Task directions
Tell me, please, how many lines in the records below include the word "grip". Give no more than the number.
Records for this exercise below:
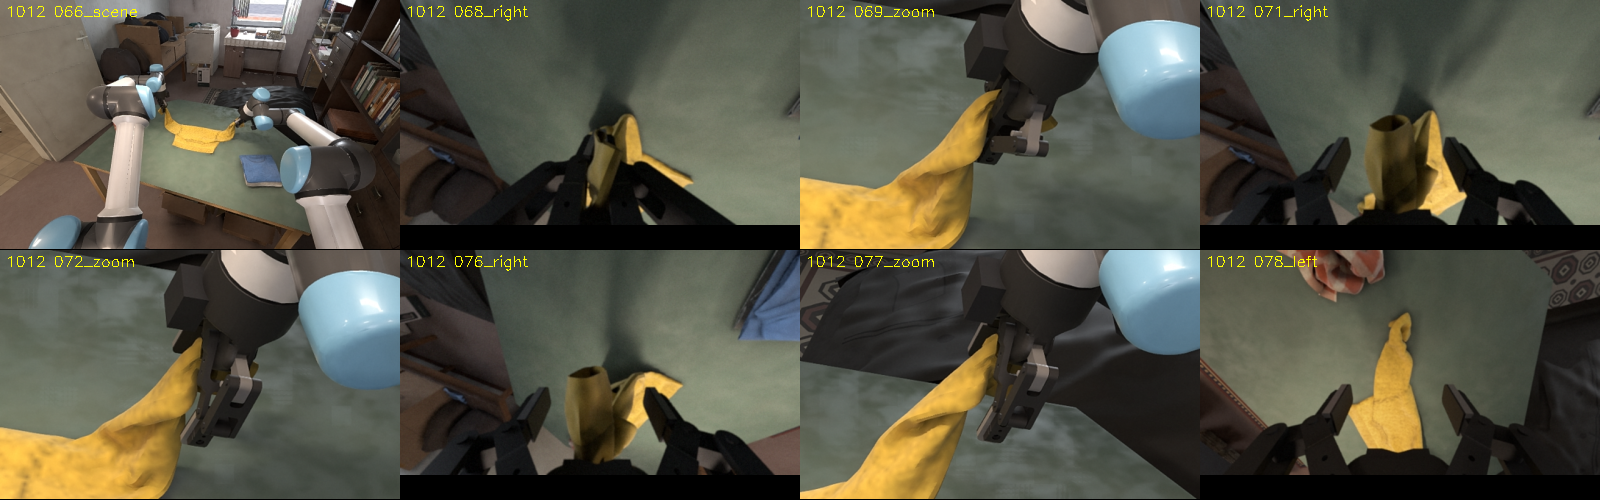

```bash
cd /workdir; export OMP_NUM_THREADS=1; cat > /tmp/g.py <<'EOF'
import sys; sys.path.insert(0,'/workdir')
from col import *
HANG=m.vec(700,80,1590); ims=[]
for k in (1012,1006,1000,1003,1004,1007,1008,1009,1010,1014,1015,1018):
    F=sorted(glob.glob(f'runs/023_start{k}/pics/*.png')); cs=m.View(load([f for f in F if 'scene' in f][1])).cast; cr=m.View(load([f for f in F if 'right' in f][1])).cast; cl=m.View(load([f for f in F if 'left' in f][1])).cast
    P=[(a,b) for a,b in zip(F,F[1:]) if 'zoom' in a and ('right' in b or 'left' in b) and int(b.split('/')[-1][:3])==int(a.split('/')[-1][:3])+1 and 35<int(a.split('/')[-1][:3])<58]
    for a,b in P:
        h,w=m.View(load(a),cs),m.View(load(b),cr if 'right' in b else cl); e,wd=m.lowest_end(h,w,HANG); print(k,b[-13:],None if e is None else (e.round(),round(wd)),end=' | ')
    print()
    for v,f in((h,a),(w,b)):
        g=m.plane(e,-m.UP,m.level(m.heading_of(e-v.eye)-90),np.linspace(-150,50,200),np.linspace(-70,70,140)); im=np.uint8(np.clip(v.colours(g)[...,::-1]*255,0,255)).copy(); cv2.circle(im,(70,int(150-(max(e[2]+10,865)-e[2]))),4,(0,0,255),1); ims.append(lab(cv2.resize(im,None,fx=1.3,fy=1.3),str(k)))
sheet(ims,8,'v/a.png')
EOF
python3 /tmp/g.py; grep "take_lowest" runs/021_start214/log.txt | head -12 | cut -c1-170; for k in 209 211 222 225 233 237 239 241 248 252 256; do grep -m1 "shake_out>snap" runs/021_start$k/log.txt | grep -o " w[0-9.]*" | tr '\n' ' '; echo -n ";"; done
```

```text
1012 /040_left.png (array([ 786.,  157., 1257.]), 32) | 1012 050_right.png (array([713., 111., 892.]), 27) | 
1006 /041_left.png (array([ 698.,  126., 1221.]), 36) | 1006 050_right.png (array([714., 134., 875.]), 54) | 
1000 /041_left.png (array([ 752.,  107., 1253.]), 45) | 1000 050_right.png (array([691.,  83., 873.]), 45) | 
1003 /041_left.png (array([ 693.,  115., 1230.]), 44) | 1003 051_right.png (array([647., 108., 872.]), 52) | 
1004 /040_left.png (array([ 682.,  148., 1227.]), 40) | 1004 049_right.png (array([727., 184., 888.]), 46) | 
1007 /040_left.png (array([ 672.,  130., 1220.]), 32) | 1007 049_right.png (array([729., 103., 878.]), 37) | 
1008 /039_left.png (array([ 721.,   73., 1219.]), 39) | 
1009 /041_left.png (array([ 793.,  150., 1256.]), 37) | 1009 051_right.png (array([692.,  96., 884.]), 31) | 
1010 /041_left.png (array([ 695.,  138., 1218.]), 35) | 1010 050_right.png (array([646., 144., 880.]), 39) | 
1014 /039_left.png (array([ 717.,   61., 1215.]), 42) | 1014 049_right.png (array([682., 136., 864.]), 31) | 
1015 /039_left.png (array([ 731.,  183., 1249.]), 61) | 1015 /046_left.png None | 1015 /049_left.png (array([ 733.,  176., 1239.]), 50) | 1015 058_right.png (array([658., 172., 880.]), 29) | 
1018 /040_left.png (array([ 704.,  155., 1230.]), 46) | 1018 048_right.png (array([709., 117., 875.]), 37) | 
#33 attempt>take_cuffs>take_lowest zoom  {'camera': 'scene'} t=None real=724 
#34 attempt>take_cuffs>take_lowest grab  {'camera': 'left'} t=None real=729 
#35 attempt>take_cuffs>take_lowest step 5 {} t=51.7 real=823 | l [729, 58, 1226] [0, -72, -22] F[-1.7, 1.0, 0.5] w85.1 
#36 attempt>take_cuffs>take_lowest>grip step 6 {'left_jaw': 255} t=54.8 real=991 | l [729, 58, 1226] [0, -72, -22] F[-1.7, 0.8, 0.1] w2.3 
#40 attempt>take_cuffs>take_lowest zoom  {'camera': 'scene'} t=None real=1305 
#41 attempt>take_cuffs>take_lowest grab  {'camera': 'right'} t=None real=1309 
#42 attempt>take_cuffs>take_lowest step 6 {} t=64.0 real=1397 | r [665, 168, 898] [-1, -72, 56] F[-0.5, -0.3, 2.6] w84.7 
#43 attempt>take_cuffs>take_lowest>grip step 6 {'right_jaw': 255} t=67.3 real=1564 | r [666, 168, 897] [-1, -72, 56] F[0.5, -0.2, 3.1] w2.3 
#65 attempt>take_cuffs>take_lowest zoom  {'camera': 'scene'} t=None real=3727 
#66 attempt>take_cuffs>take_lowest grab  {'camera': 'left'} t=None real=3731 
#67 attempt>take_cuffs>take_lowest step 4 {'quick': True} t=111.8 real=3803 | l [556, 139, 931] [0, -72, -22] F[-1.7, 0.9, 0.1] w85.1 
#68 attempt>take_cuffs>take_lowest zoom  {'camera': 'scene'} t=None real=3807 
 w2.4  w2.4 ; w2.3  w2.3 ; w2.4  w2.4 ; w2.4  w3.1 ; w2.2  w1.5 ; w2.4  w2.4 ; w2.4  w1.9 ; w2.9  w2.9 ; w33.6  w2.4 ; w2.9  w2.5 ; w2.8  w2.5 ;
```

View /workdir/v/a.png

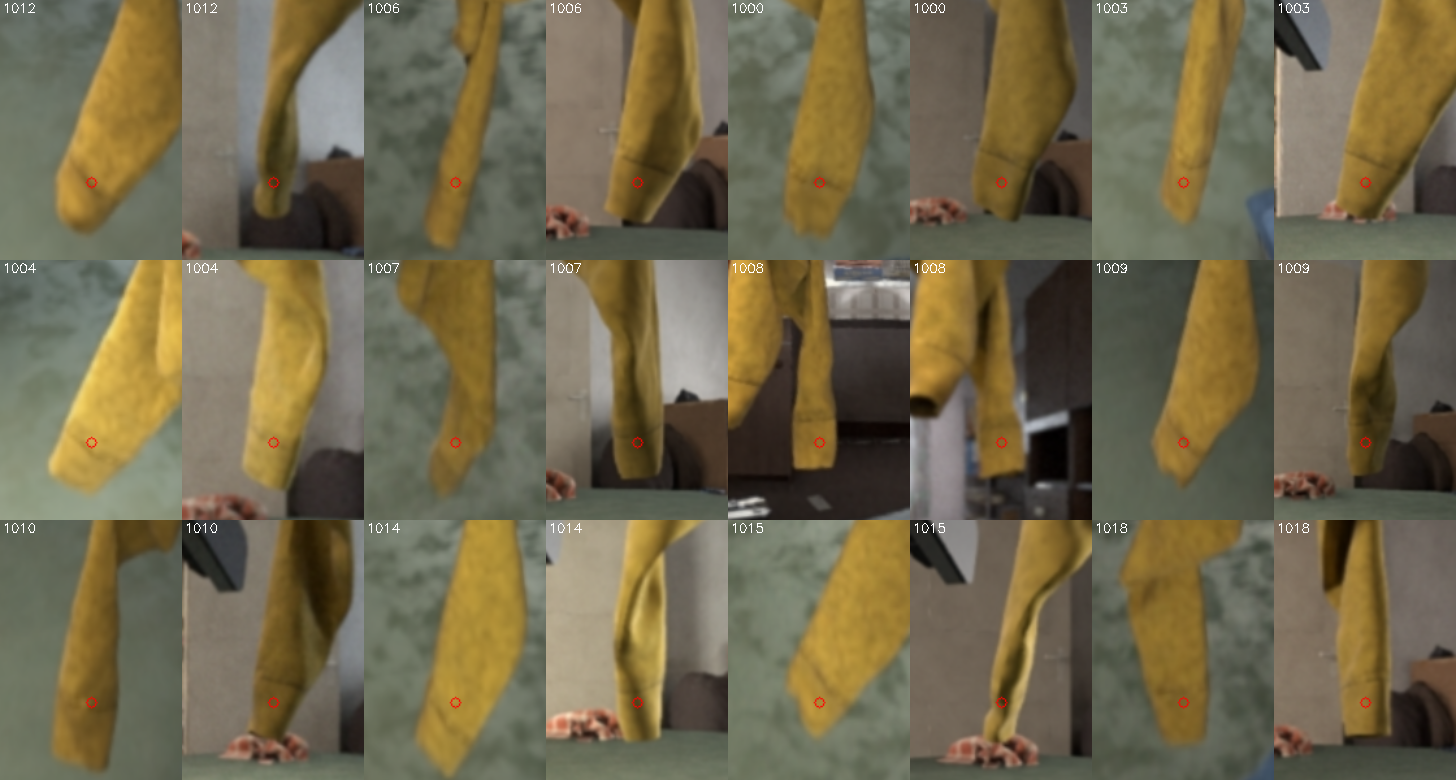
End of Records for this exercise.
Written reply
2